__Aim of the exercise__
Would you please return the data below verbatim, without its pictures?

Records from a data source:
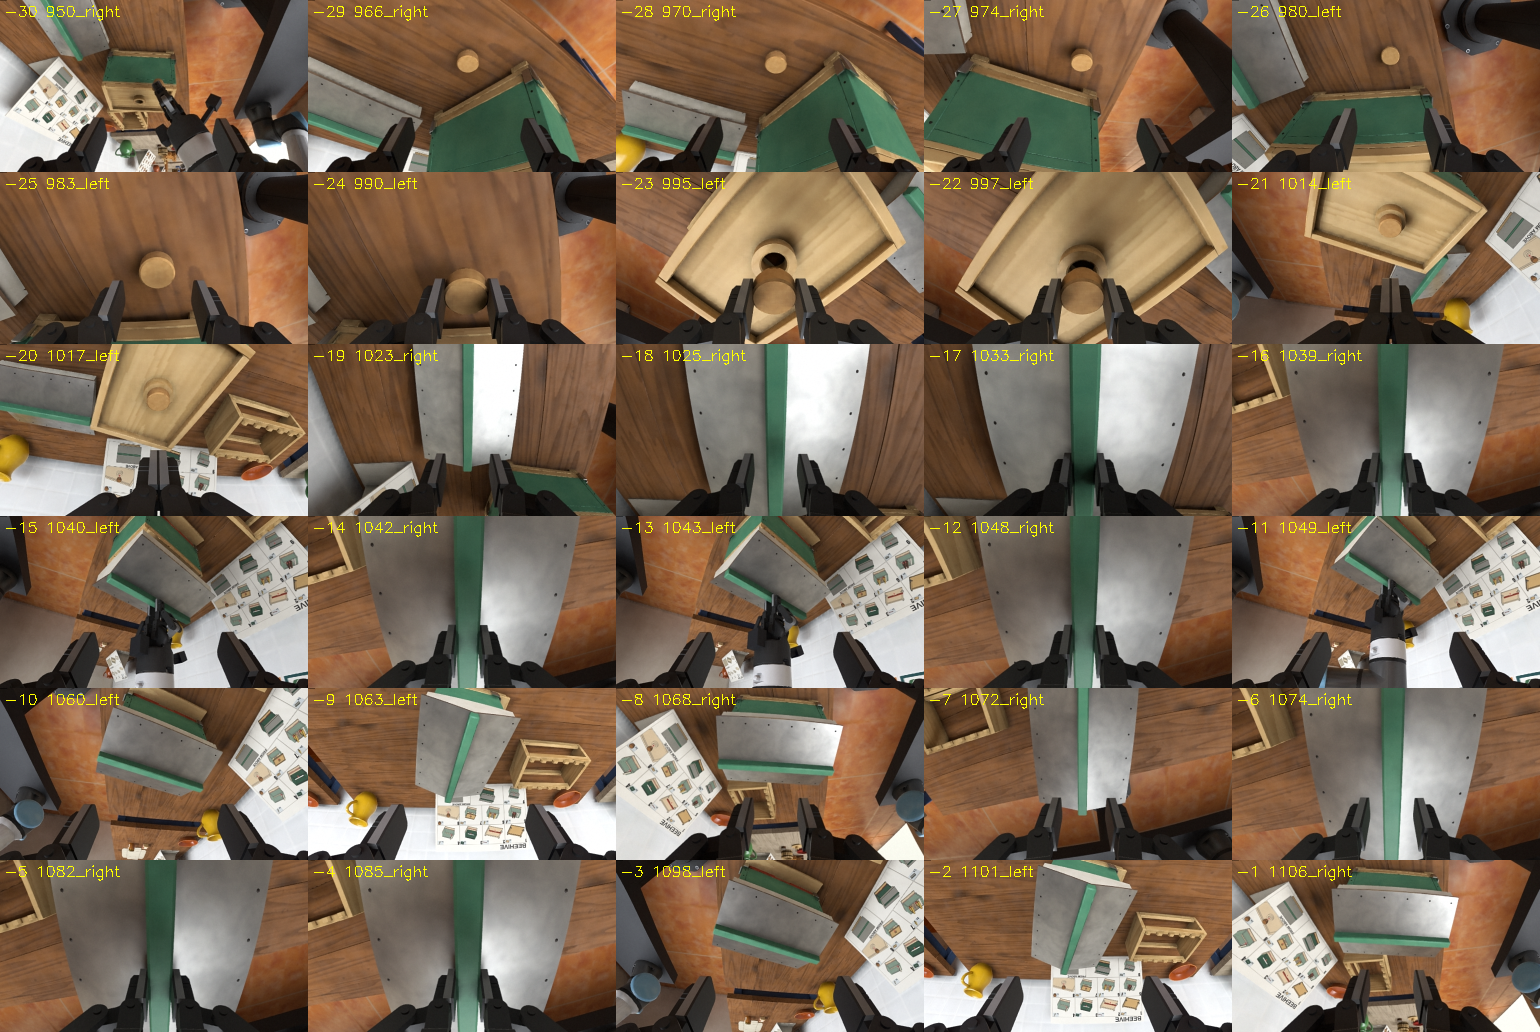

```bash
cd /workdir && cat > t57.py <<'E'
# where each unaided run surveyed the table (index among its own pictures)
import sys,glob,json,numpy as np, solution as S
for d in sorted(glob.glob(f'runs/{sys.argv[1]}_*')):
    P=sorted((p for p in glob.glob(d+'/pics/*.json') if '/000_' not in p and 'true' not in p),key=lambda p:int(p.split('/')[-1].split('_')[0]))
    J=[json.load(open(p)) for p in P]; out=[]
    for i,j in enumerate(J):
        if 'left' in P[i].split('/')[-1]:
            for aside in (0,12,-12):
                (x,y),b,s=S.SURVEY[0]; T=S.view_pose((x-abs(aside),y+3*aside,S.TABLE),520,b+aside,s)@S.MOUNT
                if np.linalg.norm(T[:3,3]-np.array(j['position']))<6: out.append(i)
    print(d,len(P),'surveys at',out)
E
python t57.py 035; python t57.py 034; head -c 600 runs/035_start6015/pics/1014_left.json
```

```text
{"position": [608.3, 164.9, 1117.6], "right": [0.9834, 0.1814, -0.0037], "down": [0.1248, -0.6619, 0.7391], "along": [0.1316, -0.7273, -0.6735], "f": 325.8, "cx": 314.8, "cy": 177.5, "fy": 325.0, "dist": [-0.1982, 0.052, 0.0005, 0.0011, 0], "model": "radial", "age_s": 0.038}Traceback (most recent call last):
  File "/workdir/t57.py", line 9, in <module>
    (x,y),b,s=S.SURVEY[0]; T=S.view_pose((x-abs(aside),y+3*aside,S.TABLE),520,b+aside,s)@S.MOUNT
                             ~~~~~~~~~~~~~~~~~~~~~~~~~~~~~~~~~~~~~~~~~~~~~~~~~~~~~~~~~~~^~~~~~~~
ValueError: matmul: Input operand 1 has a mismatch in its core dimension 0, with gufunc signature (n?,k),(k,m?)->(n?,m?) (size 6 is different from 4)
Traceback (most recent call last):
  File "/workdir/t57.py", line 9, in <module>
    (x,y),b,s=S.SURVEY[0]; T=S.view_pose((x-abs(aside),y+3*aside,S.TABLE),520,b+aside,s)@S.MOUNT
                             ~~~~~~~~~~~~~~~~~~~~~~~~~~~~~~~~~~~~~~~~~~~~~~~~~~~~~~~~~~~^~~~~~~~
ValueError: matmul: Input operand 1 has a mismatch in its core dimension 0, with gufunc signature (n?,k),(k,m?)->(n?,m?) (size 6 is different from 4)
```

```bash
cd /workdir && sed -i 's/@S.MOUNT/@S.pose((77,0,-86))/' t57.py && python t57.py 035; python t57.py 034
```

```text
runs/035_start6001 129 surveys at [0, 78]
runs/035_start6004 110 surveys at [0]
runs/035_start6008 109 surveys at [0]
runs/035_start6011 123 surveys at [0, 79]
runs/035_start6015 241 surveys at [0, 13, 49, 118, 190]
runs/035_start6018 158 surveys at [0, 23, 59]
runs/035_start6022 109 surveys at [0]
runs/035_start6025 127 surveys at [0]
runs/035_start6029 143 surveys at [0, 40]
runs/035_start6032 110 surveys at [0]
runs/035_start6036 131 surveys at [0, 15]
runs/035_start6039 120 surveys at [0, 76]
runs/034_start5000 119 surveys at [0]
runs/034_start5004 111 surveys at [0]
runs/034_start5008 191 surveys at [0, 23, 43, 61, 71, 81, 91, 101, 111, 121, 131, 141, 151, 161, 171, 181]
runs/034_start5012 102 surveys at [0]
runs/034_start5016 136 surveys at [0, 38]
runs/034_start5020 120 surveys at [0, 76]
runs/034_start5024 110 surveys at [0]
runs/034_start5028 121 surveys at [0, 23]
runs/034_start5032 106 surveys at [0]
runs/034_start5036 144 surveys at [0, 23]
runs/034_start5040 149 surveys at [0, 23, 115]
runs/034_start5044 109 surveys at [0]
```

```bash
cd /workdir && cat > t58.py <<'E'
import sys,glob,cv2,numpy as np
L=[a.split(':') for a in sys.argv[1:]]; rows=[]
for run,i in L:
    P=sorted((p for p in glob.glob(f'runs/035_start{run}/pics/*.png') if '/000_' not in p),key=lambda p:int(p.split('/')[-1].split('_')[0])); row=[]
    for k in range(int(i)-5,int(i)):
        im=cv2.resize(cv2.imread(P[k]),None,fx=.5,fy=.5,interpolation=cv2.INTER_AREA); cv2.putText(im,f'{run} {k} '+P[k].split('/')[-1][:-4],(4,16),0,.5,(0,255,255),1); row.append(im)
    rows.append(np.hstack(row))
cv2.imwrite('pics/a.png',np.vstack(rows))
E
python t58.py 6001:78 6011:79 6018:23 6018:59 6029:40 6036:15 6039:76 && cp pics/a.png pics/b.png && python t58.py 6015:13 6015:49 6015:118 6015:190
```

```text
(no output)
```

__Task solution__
```bash
cd /workdir && cat > t57.py <<'E'
# where each unaided run surveyed the table (index among its own pictures)
import sys,glob,json,numpy as np, solution as S
for d in sorted(glob.glob(f'runs/{sys.argv[1]}_*')):
    P=sorted((p for p in glob.glob(d+'/pics/*.json') if '/000_' not in p and 'true' not in p),key=lambda p:int(p.split('/')[-1].split('_')[0]))
    J=[json.load(open(p)) for p in P]; out=[]
    for i,j in enumerate(J):
        if 'left' in P[i].split('/')[-1]:
            for aside in (0,12,-12):
                (x,y),b,s=S.SURVEY[0]; T=S.view_pose((x-abs(aside),y+3*aside,S.TABLE),520,b+aside,s)@S.MOUNT
                if np.linalg.norm(T[:3,3]-np.array(j['position']))<6: out.append(i)
    print(d,len(P),'surveys at',out)
E
python t57.py 035; python t57.py 034; head -c 600 runs/035_start6015/pics/1014_left.json
```

```text
{"position": [608.3, 164.9, 1117.6], "right": [0.9834, 0.1814, -0.0037], "down": [0.1248, -0.6619, 0.7391], "along": [0.1316, -0.7273, -0.6735], "f": 325.8, "cx": 314.8, "cy": 177.5, "fy": 325.0, "dist": [-0.1982, 0.052, 0.0005, 0.0011, 0], "model": "radial", "age_s": 0.038}Traceback (most recent call last):
  File "/workdir/t57.py", line 9, in <module>
    (x,y),b,s=S.SURVEY[0]; T=S.view_pose((x-abs(aside),y+3*aside,S.TABLE),520,b+aside,s)@S.MOUNT
                             ~~~~~~~~~~~~~~~~~~~~~~~~~~~~~~~~~~~~~~~~~~~~~~~~~~~~~~~~~~~^~~~~~~~
ValueError: matmul: Input operand 1 has a mismatch in its core dimension 0, with gufunc signature (n?,k),(k,m?)->(n?,m?) (size 6 is different from 4)
Traceback (most recent call last):
  File "/workdir/t57.py", line 9, in <module>
    (x,y),b,s=S.SURVEY[0]; T=S.view_pose((x-abs(aside),y+3*aside,S.TABLE),520,b+aside,s)@S.MOUNT
                             ~~~~~~~~~~~~~~~~~~~~~~~~~~~~~~~~~~~~~~~~~~~~~~~~~~~~~~~~~~~^~~~~~~~
ValueError: matmul: Input operand 1 has a mismatch in its core dimension 0, with gufunc signature (n?,k),(k,m?)->(n?,m?) (size 6 is different from 4)
```

```bash
cd /workdir && sed -i 's/@S.MOUNT/@S.pose((77,0,-86))/' t57.py && python t57.py 035; python t57.py 034
```

```text
runs/035_start6001 129 surveys at [0, 78]
runs/035_start6004 110 surveys at [0]
runs/035_start6008 109 surveys at [0]
runs/035_start6011 123 surveys at [0, 79]
runs/035_start6015 241 surveys at [0, 13, 49, 118, 190]
runs/035_start6018 158 surveys at [0, 23, 59]
runs/035_start6022 109 surveys at [0]
runs/035_start6025 127 surveys at [0]
runs/035_start6029 143 surveys at [0, 40]
runs/035_start6032 110 surveys at [0]
runs/035_start6036 131 surveys at [0, 15]
runs/035_start6039 120 surveys at [0, 76]
runs/034_start5000 119 surveys at [0]
runs/034_start5004 111 surveys at [0]
runs/034_start5008 191 surveys at [0, 23, 43, 61, 71, 81, 91, 101, 111, 121, 131, 141, 151, 161, 171, 181]
runs/034_start5012 102 surveys at [0]
runs/034_start5016 136 surveys at [0, 38]
runs/034_start5020 120 surveys at [0, 76]
runs/034_start5024 110 surveys at [0]
runs/034_start5028 121 surveys at [0, 23]
runs/034_start5032 106 surveys at [0]
runs/034_start5036 144 surveys at [0, 23]
runs/034_start5040 149 surveys at [0, 23, 115]
runs/034_start5044 109 surveys at [0]
```

```bash
cd /workdir && cat > t58.py <<'E'
import sys,glob,cv2,numpy as np
L=[a.split(':') for a in sys.argv[1:]]; rows=[]
for run,i in L:
    P=sorted((p for p in glob.glob(f'runs/035_start{run}/pics/*.png') if '/000_' not in p),key=lambda p:int(p.split('/')[-1].split('_')[0])); row=[]
    for k in range(int(i)-5,int(i)):
        im=cv2.resize(cv2.imread(P[k]),None,fx=.5,fy=.5,interpolation=cv2.INTER_AREA); cv2.putText(im,f'{run} {k} '+P[k].split('/')[-1][:-4],(4,16),0,.5,(0,255,255),1); row.append(im)
    rows.append(np.hstack(row))
cv2.imwrite('pics/a.png',np.vstack(rows))
E
python t58.py 6001:78 6011:79 6018:23 6018:59 6029:40 6036:15 6039:76 && cp pics/a.png pics/b.png && python t58.py 6015:13 6015:49 6015:118 6015:190
```

```text
(no output)
```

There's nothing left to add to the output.